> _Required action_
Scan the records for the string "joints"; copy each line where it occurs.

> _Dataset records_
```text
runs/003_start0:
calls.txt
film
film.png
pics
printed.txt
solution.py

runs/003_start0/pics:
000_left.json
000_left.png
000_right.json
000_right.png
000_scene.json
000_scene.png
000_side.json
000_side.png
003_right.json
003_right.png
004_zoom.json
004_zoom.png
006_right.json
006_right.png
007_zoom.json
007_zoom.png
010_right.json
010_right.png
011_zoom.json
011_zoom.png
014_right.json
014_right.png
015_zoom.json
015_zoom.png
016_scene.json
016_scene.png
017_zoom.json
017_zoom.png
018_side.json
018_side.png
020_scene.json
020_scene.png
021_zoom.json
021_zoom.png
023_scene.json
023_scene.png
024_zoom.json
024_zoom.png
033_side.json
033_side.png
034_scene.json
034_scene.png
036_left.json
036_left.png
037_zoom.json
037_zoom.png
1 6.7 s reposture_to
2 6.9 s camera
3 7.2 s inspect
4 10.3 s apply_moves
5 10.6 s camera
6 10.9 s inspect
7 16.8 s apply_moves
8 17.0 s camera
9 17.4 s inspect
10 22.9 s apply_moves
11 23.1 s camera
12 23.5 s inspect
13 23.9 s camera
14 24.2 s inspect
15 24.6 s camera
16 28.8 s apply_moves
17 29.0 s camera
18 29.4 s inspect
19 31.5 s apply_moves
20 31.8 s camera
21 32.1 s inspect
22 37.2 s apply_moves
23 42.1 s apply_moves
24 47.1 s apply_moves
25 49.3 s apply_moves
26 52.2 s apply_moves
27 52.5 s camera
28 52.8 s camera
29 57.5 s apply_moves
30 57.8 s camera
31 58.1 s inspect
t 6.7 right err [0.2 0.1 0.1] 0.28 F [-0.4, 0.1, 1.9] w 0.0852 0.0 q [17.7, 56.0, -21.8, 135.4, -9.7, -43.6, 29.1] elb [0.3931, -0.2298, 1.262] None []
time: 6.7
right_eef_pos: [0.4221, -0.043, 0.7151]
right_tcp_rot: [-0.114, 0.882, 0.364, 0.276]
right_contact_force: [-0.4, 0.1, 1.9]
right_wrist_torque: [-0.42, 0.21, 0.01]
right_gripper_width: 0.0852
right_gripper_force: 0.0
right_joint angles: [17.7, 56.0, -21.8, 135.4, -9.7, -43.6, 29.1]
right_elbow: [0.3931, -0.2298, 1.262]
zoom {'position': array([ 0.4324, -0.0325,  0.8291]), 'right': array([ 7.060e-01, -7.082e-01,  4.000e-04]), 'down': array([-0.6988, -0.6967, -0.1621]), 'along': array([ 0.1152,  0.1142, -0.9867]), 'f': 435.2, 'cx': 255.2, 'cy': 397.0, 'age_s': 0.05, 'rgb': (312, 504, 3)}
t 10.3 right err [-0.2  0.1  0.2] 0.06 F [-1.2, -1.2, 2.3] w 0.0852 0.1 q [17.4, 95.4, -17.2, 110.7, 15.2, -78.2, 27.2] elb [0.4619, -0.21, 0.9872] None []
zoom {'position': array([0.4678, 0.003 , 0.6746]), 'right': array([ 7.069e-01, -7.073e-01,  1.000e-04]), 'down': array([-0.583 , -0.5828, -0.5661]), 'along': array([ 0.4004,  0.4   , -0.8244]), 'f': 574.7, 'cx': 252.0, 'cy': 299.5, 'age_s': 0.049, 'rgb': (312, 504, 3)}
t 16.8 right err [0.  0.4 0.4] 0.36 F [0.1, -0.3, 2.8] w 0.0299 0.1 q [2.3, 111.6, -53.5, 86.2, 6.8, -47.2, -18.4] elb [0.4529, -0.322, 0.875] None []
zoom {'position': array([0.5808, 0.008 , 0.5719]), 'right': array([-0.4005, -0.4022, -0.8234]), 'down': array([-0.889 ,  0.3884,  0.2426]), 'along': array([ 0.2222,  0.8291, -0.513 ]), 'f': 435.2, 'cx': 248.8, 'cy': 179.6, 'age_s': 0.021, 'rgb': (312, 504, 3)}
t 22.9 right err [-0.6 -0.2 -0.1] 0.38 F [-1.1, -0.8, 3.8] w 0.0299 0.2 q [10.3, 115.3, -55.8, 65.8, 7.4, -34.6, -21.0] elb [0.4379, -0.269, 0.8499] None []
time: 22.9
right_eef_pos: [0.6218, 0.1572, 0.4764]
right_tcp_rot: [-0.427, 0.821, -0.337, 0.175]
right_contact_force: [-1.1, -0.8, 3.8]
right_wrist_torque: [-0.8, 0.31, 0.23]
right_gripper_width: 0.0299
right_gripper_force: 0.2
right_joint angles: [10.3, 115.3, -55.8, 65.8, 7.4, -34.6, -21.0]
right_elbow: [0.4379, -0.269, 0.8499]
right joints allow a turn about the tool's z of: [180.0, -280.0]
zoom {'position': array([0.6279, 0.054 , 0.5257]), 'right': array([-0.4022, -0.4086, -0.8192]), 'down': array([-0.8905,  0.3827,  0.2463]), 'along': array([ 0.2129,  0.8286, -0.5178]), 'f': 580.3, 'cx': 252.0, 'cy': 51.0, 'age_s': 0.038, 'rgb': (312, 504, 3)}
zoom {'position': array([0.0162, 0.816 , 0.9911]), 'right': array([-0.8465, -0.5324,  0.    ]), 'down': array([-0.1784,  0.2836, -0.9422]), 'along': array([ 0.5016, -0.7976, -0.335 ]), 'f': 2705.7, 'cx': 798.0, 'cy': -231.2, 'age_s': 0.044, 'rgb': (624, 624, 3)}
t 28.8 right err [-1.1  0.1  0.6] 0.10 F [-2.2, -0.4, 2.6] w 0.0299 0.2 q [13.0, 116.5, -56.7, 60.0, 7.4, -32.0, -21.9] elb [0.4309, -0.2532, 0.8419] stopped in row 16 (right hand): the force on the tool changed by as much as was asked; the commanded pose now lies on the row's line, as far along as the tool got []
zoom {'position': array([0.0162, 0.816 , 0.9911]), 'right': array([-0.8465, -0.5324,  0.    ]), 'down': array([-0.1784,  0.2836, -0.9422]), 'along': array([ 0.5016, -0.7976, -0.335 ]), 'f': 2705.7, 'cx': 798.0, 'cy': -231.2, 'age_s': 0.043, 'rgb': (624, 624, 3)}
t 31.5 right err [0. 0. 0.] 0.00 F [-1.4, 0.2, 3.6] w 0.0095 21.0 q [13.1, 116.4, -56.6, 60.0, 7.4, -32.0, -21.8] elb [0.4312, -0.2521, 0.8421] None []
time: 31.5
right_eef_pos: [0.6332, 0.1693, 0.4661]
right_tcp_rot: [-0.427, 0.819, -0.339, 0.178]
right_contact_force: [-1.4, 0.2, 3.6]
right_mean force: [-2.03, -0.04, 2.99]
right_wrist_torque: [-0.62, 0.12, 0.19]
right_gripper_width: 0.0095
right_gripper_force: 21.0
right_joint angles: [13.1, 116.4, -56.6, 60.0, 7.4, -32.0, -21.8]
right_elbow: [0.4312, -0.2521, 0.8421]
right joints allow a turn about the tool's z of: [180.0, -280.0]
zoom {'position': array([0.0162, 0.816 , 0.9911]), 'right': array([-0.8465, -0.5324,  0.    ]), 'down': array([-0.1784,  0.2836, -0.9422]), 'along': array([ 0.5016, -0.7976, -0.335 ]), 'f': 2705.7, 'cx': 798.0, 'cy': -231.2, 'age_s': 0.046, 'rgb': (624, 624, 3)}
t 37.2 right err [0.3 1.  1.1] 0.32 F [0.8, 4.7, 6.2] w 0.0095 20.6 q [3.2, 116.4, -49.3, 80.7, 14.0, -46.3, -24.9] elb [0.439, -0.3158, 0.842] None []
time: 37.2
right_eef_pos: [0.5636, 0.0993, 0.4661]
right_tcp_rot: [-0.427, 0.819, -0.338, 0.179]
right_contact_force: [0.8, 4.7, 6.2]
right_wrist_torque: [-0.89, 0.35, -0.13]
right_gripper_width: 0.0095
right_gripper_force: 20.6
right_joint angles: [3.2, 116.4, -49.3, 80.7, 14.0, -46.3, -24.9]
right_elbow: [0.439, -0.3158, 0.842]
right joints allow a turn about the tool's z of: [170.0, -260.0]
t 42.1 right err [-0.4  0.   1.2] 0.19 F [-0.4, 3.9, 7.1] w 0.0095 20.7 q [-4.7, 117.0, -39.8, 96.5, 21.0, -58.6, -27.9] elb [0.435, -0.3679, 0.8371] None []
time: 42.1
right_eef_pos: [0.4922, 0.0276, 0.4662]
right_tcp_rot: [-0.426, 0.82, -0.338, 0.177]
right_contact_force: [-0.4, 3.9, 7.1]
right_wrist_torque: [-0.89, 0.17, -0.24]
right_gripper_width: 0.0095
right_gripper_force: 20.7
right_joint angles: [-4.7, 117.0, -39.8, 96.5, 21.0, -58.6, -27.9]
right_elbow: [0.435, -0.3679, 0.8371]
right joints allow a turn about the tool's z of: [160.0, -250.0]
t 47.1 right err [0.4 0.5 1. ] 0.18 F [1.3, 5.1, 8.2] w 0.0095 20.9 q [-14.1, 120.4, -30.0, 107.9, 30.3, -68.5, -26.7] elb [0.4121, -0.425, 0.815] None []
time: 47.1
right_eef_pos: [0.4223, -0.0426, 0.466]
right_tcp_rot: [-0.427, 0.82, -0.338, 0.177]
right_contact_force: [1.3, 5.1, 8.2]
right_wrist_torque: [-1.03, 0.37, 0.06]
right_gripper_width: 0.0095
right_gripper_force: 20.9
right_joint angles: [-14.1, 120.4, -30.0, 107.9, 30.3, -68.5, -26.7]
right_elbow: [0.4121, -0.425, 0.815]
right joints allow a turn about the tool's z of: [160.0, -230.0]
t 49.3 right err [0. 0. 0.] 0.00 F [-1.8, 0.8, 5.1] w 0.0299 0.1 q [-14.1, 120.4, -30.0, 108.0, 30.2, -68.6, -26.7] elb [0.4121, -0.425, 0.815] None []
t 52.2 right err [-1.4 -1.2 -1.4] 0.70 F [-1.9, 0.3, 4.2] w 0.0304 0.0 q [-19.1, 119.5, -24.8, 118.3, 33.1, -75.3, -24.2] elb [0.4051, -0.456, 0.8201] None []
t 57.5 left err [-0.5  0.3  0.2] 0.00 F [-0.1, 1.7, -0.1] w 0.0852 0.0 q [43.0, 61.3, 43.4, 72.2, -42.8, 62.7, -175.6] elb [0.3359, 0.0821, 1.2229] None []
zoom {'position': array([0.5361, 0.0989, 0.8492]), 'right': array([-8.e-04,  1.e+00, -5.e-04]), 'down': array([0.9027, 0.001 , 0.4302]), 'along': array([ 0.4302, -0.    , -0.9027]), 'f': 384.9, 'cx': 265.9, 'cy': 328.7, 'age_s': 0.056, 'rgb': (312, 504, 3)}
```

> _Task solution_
right joints allow a turn about the tool's z of: [180.0, -280.0]
right joints allow a turn about the tool's z of: [180.0, -280.0]
right joints allow a turn about the tool's z of: [170.0, -260.0]
right joints allow a turn about the tool's z of: [160.0, -250.0]
right joints allow a turn about the tool's z of: [160.0, -230.0]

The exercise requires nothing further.